Mayor Naheed Nenshi Visits Slow Food at the Calgary Folk Fest. July 2011
By Kris Vester
Think of Calgary and many things spring to mind: the Calgary Stampede, the energy industry and the heart of the Conservative political movement, amongst others. But Calgary is also home to one of the largest and most active Slow Food convivia in Canada.
Slow Food Calgary has been busy promoting good, clean and fair food in southern Alberta for more than 12 years and 2011 was one of the busiest and most satisfying yet. Under the guidance of a small team of committed and passionate volunteers who together form our Steering Committee, Slow Food Calgary was responsible for organizing several events, including Slow Resolutions, a Kitchen Party at Infuse/Forage, Roots and Shoots at The River Cafe, Dinner and Dialogue (with the support of the Culinary Arts Program at SAIT, the Southern Alberta Institute of Technology), Local 101: Ingredients for a Sustainable Culture, Feast of Fields at Rouge restaurant and, in collaboration with Hillhurst Sunnyside Community Association, a large Terra Madre Day Potluck, which raised funds for the Calgary Food Bank.
Local fare from Feast of Fields
In addition, we participated in many other events organized by other community groups in an outreach capacity, seeking to inform and educate the public on important food issues by being a presence at Calgary Seedy Saturday, Slow Money at the Calgary Public Library, TEDxYYC, Bow River Flow, Pecha Kucha Night Calgary, the Culinary Agro Literacy Forum hosted by SAIT’s Culinary Arts program and a ‘Vital Conversations: Food’ event hosted by The Calgary Foundation.
The farmer and the chef at Feast of Fields
In two extraordinary cases, we managed to combine our capacity to educate and inform with our capacity to bring delicious local food to the table. In the first of these, we partnered with best-selling local author Hugo Bonjean to launch his latest book, A Peoples’ Power. Supported by local producers, Slow Food Calgary volunteers prepared and served breakfast at a downtown homeless shelter called the Mustard Seed. The other of these events was much more involved, as it saw Slow Food Calgary bringing together local producers, restaurants and volunteers to allow us to act as both a food vendor, serving good, clean and fair local food to thousands of festival attendees, and as a food system educator, offering information and insight into the food system to the thousands who stopped by our tent for all four days of the Calgary Folk Music Festival.

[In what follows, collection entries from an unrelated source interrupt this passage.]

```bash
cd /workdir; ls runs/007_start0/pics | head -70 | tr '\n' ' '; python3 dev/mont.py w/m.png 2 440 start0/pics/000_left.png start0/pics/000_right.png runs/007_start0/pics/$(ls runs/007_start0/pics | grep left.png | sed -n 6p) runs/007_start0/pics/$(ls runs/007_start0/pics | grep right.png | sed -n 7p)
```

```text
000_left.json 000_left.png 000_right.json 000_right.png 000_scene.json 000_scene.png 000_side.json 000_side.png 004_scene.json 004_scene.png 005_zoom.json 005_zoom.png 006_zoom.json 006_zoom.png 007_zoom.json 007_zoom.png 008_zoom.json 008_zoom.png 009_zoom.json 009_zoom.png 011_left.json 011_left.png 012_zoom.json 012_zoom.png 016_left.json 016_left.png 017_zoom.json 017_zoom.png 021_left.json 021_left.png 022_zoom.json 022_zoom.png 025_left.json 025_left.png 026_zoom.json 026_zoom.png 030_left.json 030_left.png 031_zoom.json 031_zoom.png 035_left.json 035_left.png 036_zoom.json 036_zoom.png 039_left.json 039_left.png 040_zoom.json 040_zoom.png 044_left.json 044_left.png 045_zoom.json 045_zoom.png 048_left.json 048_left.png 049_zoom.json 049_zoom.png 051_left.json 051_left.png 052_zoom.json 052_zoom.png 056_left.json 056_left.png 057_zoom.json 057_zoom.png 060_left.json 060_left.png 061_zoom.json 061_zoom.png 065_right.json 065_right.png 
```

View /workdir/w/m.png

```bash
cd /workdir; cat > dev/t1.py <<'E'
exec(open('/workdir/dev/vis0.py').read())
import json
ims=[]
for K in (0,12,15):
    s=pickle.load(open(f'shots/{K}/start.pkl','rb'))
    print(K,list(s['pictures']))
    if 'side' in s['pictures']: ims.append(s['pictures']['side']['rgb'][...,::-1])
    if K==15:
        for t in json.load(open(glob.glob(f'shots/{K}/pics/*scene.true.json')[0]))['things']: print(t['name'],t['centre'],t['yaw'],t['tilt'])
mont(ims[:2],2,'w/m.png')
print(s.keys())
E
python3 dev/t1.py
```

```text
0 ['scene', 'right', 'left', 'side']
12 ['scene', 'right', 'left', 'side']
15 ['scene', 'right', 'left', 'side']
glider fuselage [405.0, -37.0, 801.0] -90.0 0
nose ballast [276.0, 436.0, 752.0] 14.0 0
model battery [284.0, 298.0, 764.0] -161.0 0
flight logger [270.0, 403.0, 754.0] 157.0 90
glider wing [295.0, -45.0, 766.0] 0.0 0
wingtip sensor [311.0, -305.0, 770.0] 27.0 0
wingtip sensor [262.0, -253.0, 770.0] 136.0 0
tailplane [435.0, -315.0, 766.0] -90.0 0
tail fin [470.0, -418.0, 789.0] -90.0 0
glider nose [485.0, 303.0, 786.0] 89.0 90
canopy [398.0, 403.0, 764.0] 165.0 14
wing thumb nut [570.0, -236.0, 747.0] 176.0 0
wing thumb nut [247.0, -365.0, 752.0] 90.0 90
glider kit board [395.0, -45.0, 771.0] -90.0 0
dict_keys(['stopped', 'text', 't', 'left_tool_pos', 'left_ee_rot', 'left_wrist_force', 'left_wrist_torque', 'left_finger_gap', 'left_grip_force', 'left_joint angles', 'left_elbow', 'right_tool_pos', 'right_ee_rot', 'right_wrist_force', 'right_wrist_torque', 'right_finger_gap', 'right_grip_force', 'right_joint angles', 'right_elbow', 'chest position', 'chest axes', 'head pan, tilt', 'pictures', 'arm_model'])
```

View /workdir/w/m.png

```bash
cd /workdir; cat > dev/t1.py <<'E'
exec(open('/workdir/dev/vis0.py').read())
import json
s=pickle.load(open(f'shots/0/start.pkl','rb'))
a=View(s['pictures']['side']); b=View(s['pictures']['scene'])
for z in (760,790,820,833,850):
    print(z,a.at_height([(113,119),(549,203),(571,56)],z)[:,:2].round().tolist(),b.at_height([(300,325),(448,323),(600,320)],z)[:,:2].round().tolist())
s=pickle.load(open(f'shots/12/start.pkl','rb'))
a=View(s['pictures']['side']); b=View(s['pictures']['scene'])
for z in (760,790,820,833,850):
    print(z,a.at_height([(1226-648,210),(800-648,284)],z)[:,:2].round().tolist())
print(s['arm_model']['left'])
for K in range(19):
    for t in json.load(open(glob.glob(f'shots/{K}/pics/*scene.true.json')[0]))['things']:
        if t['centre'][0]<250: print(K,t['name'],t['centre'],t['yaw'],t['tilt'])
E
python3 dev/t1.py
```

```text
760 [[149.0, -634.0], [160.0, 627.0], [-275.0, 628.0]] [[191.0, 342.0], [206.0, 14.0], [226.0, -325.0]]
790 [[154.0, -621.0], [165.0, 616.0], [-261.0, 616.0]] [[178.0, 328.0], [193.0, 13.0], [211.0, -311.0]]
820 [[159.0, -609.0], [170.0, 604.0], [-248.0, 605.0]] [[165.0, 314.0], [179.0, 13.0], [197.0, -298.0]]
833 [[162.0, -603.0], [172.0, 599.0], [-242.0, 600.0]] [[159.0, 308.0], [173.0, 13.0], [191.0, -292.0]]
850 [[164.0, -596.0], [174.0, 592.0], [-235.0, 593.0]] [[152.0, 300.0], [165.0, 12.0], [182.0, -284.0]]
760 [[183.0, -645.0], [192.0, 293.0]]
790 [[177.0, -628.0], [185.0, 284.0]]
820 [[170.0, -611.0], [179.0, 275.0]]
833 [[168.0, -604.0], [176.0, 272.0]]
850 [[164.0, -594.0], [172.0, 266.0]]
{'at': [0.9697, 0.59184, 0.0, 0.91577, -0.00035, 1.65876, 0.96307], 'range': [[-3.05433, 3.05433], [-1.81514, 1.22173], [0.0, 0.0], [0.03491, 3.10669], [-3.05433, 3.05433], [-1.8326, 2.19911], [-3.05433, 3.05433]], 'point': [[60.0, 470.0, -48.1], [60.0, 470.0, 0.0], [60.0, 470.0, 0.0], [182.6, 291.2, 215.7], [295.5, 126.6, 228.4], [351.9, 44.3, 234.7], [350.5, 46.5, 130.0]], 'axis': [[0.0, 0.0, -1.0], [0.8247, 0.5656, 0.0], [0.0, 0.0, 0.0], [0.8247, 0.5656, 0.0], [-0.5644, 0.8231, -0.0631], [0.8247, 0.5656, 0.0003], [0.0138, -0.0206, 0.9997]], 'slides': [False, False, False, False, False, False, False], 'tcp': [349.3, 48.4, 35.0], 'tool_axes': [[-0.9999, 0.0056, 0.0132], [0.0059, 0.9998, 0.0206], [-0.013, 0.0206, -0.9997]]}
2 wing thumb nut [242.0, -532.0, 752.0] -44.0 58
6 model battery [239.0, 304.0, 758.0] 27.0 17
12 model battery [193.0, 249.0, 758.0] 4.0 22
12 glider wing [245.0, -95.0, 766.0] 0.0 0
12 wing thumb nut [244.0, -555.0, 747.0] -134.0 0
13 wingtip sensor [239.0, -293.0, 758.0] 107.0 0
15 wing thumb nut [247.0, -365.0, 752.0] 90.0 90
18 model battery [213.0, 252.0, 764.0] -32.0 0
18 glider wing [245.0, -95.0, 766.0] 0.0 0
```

We finished off 2011 with a facilitated strategic planning session wherein we reassessed our goals, processes and approaches. A renewed and refined mandate, which came of this session, sums up where Slow Food Calgary is going to continue to focus its efforts:
- Making local connections between consumers, chefs, producers and processors of good, clean, fair food.
- Building public awareness of agricultural systems and promoting the concepts of equality and responsibility in our food system.
2012 is going to be a very interesting and exciting year for Slow Food Calgary. We began the year by receiving confirmation of registration as a not for profit Society from Alberta’s Corporate Registries. It was our desire to form mutually beneficial relationships with many other community organizations in order to advance our goals and a need for greater funding in the form of grants and sponsorships that convinced us that registration as a society was the wisest course of action. We are now embarking on a process of finding partners and formalizing existing relationships, which will, amongst other initiatives, hopefully see us developing an educational curriculum which will be dynamic and flexible enough to be effective with any and all age groups, from the very young to the fully grown. We will also be publishing the 3rd edition of The Alberta Snail Trail, the guide to producers of good, clean and fair food in Alberta. Scheduled to be released in conjunction with Feast of Fields, we are also hoping to have an electronic version of The Snail Trail available at that time for use on electronic devices, mobile and otherwise.
Calgary has been named the Cultural Capital of Canada for 2012 and Slow Food Calgary is hoping to play a role in giving this celebration of local culture a more authentically local and good, clean and fair approach to the food, which will be on offer at some of the events planned for this year.
We are looking forward to the events and initiatives we will be involved in this year and hope that some of you might even consider traveling to Calgary to experience what we have on offer. We guarantee that you will be impressed with the depth and breadth of the food communities in the Calgary bio-region.
The twelfth annual Feast of Fields will be taking place in September. We hope to see some of you here in Calgary in 2012!